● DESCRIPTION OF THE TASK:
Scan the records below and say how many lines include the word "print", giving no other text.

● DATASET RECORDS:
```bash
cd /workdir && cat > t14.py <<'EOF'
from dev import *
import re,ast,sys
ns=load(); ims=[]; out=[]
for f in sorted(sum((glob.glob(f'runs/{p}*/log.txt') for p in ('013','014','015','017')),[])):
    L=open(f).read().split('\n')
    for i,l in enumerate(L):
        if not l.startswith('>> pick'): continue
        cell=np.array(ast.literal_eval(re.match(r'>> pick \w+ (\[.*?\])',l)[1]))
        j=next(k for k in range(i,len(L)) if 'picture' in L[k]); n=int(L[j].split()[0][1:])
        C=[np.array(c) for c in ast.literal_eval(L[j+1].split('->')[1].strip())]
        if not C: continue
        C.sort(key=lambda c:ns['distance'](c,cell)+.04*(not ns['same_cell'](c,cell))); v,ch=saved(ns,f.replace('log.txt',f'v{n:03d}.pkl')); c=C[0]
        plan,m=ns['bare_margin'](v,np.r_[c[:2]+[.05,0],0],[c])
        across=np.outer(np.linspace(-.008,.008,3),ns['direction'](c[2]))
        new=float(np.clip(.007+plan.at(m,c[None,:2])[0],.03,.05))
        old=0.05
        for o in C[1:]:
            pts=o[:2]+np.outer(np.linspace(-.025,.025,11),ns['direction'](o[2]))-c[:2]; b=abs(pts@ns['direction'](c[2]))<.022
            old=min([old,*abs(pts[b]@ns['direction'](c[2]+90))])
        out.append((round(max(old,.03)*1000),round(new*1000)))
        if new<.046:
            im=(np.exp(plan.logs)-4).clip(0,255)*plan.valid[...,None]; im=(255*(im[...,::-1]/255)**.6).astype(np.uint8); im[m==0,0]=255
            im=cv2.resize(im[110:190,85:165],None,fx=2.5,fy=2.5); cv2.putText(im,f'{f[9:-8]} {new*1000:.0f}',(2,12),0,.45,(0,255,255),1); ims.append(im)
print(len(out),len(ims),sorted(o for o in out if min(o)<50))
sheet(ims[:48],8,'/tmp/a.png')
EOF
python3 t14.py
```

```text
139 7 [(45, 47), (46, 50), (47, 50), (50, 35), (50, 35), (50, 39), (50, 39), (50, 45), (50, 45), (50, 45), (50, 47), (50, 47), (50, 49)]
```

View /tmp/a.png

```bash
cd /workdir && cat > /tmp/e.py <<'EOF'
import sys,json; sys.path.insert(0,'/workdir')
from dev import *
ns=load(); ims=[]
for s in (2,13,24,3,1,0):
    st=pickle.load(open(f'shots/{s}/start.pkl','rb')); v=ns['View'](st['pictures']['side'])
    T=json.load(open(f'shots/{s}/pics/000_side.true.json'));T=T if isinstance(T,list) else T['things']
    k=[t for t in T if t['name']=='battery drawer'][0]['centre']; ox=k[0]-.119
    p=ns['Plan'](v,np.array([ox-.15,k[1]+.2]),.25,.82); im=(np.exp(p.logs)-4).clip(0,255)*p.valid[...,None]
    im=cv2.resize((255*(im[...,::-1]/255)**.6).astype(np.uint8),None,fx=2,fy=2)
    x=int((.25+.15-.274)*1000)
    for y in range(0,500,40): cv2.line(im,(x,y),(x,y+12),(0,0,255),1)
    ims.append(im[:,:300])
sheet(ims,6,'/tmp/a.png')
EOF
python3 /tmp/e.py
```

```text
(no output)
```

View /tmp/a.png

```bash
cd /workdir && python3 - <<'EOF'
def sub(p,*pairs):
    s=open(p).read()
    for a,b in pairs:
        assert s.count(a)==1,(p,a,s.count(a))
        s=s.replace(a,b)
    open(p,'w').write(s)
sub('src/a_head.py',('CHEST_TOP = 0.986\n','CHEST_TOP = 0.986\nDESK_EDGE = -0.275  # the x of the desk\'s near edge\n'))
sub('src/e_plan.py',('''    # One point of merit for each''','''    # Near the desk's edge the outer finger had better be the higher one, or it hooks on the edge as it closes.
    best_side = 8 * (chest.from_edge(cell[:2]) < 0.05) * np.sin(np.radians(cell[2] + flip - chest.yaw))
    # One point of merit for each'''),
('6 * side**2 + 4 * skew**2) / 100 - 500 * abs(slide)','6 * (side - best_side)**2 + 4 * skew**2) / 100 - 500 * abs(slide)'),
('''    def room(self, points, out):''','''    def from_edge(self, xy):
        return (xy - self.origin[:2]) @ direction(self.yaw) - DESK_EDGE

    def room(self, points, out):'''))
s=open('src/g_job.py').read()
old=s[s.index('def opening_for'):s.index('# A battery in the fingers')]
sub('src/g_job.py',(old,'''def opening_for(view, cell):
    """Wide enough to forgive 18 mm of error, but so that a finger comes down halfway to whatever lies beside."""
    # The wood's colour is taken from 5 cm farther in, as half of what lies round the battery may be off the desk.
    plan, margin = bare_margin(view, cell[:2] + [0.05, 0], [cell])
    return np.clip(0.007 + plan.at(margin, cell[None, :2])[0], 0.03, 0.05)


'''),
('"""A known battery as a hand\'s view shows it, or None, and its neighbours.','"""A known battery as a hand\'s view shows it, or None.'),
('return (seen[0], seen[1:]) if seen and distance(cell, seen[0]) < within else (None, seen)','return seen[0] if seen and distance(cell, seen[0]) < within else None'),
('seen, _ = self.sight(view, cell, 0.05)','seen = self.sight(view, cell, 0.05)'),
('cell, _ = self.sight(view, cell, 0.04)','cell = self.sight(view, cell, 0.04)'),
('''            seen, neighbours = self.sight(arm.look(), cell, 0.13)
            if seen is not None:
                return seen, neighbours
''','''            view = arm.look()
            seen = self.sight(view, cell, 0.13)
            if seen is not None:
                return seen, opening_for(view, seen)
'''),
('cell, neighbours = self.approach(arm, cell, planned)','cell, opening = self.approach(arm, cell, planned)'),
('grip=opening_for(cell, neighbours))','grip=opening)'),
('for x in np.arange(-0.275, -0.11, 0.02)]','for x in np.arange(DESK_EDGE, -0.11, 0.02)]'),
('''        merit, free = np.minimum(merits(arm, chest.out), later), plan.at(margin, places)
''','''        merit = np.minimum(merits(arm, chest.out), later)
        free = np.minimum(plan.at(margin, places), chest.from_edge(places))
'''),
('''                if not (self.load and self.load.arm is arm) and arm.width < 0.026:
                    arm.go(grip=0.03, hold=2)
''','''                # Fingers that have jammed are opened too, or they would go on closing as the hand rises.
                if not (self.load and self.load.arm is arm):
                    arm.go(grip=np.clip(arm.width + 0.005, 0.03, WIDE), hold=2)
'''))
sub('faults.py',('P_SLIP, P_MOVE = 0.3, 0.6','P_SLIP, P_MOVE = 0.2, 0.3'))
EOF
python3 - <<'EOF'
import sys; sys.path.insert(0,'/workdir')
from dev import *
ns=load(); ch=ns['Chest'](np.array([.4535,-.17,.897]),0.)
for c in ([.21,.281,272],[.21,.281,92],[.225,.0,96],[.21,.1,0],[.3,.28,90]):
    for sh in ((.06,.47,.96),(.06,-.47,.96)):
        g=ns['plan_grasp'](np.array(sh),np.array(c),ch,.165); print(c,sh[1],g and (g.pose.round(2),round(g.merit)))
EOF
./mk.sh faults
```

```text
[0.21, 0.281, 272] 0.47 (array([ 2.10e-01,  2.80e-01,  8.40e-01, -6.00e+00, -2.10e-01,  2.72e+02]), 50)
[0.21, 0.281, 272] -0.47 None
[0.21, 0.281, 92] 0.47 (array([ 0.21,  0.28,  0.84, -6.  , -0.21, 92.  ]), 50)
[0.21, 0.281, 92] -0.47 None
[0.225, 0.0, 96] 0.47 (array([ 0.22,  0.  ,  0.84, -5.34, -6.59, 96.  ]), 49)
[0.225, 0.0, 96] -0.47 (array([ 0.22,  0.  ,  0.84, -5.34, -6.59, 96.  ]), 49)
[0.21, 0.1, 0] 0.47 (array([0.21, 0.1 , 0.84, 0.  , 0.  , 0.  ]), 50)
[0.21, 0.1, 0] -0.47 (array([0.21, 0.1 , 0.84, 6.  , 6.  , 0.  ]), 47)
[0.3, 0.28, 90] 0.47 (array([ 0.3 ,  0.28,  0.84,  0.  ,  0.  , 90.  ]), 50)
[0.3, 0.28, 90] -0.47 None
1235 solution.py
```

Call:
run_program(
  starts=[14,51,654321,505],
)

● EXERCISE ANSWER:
2